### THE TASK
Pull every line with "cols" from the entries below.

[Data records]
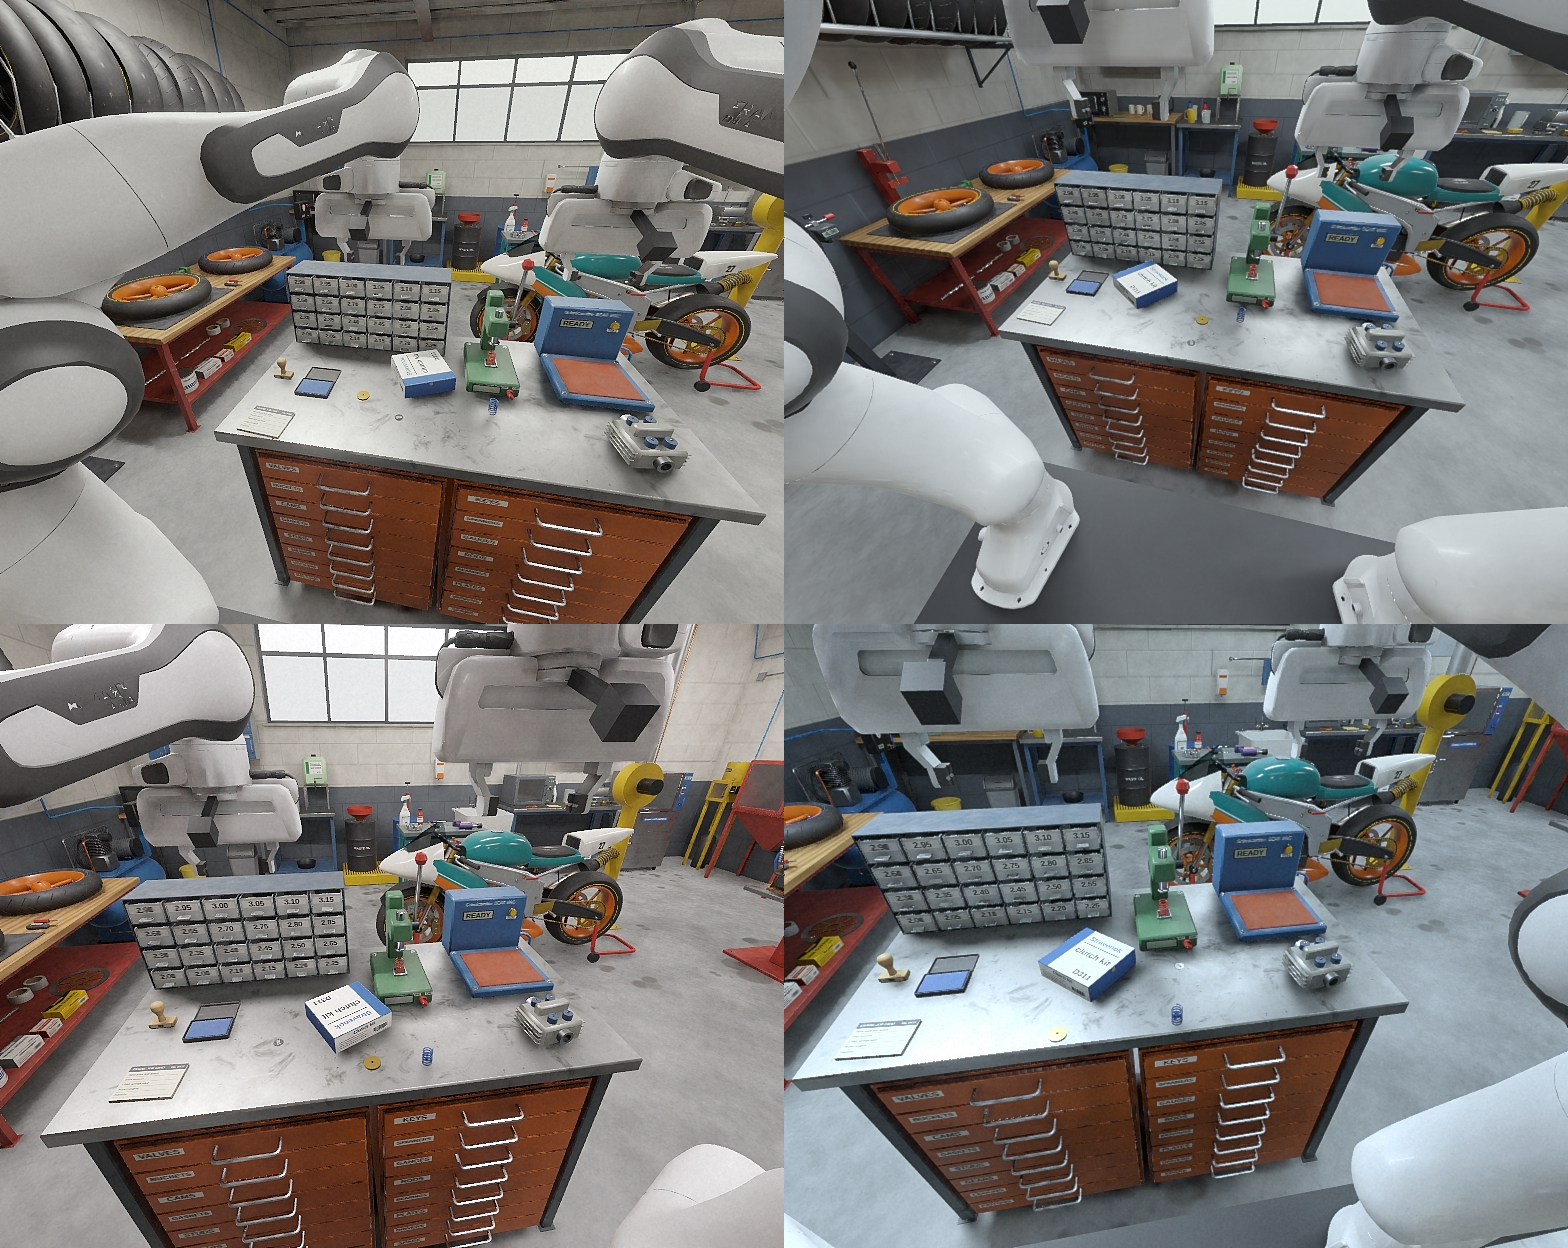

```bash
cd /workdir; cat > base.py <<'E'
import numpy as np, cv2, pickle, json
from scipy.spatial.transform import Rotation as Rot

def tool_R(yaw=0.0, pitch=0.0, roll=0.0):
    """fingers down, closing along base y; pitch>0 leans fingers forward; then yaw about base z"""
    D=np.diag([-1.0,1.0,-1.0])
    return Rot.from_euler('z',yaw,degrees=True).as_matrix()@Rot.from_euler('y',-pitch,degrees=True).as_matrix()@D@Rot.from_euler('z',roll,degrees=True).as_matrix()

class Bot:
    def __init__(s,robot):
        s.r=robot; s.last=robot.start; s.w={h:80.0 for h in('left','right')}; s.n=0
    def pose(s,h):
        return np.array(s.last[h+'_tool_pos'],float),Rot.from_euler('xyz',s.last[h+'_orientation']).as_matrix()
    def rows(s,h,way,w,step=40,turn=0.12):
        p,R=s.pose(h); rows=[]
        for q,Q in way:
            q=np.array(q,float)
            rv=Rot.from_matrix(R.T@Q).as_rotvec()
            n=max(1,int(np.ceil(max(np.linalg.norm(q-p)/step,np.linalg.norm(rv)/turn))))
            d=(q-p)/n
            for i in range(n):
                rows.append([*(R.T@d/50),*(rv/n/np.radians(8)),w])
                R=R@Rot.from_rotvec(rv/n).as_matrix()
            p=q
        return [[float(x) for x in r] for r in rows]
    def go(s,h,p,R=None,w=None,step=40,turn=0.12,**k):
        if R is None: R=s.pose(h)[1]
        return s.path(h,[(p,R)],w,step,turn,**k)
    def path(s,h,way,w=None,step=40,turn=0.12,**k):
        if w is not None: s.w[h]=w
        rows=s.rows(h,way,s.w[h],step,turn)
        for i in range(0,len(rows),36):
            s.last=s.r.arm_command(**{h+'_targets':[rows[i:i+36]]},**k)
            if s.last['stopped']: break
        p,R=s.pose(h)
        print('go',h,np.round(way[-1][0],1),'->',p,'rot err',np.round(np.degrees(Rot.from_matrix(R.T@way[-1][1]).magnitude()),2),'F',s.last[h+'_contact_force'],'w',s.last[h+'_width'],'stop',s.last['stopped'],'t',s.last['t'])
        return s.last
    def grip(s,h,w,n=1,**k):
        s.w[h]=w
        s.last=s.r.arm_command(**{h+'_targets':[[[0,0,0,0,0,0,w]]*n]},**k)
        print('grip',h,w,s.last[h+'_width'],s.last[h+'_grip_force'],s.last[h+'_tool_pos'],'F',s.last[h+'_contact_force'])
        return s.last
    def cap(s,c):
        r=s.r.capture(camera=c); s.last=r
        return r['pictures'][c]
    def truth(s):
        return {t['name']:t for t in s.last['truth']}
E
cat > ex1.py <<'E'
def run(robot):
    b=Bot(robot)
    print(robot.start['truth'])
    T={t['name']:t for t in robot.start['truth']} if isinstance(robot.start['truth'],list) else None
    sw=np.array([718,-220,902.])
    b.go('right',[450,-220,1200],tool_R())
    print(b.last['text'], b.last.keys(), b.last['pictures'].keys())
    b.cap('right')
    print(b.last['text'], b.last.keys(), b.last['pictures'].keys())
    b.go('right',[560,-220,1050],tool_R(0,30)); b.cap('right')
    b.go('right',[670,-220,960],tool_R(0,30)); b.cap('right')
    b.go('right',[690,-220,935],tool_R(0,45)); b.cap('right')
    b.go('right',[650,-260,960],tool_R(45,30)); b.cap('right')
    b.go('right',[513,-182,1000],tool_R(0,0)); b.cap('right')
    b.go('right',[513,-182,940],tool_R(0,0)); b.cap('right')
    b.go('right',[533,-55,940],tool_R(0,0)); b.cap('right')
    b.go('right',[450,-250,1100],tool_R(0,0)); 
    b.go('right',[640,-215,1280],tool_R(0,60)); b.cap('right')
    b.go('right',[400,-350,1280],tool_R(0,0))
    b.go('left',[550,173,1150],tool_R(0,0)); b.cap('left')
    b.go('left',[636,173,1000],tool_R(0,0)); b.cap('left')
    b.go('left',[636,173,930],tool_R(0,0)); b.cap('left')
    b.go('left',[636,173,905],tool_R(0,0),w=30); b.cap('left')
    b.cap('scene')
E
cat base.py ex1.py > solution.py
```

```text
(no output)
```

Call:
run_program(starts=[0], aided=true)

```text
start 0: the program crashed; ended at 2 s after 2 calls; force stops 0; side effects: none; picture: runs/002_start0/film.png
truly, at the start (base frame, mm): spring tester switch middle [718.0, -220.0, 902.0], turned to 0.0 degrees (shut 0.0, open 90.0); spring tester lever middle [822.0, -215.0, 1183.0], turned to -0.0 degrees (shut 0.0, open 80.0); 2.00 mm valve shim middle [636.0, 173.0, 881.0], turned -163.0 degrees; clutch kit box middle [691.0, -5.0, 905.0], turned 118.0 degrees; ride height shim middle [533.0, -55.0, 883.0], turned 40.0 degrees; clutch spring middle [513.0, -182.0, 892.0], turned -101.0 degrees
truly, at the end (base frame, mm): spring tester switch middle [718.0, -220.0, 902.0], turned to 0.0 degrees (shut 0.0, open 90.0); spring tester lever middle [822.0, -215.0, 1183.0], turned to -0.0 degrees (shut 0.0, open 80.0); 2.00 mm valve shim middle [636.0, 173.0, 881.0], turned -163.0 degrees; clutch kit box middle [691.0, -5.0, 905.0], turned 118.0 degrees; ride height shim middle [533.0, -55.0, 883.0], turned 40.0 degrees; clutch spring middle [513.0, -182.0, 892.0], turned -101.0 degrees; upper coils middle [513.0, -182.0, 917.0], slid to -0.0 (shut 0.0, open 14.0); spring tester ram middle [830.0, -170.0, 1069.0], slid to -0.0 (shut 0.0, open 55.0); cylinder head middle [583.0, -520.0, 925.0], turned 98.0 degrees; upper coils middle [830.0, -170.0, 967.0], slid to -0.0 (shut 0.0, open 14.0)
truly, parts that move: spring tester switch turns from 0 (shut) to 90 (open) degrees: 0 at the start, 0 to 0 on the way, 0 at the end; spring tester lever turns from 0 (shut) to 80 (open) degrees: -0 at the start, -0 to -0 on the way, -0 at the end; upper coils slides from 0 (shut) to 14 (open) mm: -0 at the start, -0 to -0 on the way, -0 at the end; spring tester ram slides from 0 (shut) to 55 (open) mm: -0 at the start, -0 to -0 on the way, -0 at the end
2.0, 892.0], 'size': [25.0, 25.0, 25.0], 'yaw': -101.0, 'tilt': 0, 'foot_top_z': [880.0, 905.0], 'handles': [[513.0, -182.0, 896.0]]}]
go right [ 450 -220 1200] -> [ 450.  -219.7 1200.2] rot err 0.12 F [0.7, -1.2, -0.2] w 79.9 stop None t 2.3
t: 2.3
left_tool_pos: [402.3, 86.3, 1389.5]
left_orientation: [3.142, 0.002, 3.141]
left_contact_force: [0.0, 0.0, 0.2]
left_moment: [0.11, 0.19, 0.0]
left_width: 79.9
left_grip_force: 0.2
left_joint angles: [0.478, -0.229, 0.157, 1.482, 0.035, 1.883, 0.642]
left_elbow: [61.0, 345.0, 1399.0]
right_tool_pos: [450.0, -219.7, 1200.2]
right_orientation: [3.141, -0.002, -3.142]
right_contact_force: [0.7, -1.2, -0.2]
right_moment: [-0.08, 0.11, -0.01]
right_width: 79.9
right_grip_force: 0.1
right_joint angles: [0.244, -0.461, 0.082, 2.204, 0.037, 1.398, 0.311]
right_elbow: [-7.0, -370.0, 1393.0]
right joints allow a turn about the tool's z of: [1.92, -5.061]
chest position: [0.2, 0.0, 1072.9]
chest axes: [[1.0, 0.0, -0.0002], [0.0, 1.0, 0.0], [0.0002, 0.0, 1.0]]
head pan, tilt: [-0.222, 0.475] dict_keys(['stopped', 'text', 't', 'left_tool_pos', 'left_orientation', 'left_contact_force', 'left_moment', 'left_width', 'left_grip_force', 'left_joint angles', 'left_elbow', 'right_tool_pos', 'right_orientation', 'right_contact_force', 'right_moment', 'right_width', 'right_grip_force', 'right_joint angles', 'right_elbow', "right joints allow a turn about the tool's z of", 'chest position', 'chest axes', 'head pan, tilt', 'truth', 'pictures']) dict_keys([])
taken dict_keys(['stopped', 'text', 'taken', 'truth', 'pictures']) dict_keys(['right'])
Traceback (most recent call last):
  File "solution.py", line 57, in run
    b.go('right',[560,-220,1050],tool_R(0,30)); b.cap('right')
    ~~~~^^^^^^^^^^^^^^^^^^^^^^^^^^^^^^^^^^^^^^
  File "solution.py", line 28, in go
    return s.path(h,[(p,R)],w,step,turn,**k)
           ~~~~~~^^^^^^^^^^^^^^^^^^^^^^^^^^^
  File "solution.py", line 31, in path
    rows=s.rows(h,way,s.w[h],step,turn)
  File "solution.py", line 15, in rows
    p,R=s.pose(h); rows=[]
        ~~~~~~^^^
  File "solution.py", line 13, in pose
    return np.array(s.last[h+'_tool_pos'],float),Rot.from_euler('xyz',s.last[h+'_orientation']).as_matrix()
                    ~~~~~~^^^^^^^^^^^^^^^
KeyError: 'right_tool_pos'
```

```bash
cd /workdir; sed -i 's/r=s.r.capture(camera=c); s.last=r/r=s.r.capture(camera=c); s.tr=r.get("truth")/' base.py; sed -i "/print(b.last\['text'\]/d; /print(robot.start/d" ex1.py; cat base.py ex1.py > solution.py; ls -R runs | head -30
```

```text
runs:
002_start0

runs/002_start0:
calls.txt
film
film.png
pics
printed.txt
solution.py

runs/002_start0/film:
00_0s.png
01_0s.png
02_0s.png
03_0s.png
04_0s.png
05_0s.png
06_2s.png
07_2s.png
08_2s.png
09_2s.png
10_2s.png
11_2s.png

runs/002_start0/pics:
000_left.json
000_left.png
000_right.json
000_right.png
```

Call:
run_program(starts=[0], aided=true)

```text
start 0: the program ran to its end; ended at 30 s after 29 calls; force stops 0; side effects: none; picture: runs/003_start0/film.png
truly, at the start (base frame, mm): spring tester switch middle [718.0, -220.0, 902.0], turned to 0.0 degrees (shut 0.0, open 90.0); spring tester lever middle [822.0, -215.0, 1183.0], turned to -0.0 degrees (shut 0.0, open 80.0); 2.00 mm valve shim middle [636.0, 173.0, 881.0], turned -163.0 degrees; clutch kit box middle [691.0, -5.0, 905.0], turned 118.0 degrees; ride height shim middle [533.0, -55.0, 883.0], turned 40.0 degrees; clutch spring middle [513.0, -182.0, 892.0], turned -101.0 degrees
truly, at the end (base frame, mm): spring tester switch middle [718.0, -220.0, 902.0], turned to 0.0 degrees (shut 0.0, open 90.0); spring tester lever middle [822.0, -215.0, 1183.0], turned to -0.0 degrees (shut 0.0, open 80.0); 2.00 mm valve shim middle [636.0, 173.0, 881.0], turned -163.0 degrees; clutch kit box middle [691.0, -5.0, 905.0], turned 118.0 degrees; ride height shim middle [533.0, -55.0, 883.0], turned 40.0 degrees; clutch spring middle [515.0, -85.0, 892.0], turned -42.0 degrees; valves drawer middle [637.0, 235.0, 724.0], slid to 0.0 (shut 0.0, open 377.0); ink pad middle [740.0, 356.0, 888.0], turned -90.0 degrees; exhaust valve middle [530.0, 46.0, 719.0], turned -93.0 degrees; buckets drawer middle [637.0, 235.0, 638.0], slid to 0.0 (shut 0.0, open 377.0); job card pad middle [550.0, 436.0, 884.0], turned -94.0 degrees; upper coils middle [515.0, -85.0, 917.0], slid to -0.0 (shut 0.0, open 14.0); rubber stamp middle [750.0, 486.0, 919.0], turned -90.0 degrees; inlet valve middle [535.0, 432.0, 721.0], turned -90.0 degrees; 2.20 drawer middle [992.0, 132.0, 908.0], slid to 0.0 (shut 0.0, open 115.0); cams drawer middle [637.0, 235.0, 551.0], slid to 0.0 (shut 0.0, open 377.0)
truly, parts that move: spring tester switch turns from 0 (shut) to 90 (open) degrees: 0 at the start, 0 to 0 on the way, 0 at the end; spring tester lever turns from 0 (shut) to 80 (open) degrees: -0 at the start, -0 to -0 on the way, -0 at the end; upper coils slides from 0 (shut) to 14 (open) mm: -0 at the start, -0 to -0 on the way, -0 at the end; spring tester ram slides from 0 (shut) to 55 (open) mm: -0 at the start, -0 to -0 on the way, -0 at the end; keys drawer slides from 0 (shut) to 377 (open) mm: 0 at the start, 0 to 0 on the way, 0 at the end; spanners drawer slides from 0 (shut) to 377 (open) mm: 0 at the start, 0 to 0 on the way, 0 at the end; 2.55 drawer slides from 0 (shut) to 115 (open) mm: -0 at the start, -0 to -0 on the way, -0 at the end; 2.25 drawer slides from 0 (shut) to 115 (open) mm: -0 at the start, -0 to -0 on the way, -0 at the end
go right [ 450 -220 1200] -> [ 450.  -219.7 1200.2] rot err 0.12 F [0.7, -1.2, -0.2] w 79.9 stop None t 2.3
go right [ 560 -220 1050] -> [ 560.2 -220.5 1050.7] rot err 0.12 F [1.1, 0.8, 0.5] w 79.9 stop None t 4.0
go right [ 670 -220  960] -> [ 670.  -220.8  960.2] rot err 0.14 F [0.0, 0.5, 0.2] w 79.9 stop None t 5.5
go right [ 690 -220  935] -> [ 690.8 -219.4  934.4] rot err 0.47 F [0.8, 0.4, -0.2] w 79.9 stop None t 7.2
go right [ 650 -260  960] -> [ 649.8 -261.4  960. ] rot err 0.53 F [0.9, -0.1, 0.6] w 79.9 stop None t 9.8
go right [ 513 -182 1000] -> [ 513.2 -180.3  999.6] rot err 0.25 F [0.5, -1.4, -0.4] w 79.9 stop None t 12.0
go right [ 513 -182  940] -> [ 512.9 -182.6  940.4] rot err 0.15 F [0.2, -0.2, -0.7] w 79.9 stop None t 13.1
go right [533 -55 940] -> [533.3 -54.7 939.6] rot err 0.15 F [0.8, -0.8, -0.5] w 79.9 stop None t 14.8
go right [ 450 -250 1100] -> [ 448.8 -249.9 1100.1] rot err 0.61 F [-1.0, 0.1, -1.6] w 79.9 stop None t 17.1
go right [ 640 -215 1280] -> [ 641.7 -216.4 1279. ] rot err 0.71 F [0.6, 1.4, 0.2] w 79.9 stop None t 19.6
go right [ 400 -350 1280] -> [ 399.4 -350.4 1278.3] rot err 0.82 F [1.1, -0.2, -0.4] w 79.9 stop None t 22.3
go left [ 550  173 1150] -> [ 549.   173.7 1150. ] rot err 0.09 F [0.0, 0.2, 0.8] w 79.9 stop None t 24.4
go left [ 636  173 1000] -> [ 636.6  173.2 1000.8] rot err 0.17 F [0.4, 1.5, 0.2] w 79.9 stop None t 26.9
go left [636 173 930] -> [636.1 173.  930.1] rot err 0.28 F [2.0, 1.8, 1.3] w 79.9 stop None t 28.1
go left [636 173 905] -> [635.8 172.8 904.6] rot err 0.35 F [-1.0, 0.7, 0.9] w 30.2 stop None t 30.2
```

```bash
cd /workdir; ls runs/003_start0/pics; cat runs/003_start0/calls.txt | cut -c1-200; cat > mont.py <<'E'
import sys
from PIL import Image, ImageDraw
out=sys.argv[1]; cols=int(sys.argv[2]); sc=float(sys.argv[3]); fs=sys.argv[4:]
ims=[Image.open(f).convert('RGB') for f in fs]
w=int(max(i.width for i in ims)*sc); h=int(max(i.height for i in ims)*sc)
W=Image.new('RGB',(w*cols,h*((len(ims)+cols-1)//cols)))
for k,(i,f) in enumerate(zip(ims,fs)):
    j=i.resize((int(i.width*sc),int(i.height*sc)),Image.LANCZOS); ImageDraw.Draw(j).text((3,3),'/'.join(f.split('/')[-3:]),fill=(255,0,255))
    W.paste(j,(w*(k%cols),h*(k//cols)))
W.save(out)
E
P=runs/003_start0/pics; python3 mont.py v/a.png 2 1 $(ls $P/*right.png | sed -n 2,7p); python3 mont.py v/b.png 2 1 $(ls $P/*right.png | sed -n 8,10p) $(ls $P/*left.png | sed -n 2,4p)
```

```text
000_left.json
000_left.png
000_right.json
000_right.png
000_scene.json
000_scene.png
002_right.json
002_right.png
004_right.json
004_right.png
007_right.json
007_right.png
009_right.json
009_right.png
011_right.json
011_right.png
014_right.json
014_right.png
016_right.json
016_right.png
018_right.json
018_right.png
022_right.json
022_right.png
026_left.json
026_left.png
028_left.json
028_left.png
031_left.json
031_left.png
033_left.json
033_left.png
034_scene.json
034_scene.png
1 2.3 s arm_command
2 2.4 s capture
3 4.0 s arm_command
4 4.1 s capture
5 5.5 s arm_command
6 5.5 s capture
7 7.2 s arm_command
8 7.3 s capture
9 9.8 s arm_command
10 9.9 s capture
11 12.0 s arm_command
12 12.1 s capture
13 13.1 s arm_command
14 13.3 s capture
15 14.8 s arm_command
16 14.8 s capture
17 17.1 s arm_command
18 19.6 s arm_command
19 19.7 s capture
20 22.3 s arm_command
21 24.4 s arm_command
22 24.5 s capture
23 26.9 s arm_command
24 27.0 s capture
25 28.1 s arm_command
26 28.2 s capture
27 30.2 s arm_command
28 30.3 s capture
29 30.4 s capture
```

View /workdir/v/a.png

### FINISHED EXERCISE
out=sys.argv[1]; cols=int(sys.argv[2]); sc=float(sys.argv[3]); fs=sys.argv[4:]
W=Image.new('RGB',(w*cols,h*((len(ims)+cols-1)//cols)))
    W.paste(j,(w*(k%cols),h*(k//cols)))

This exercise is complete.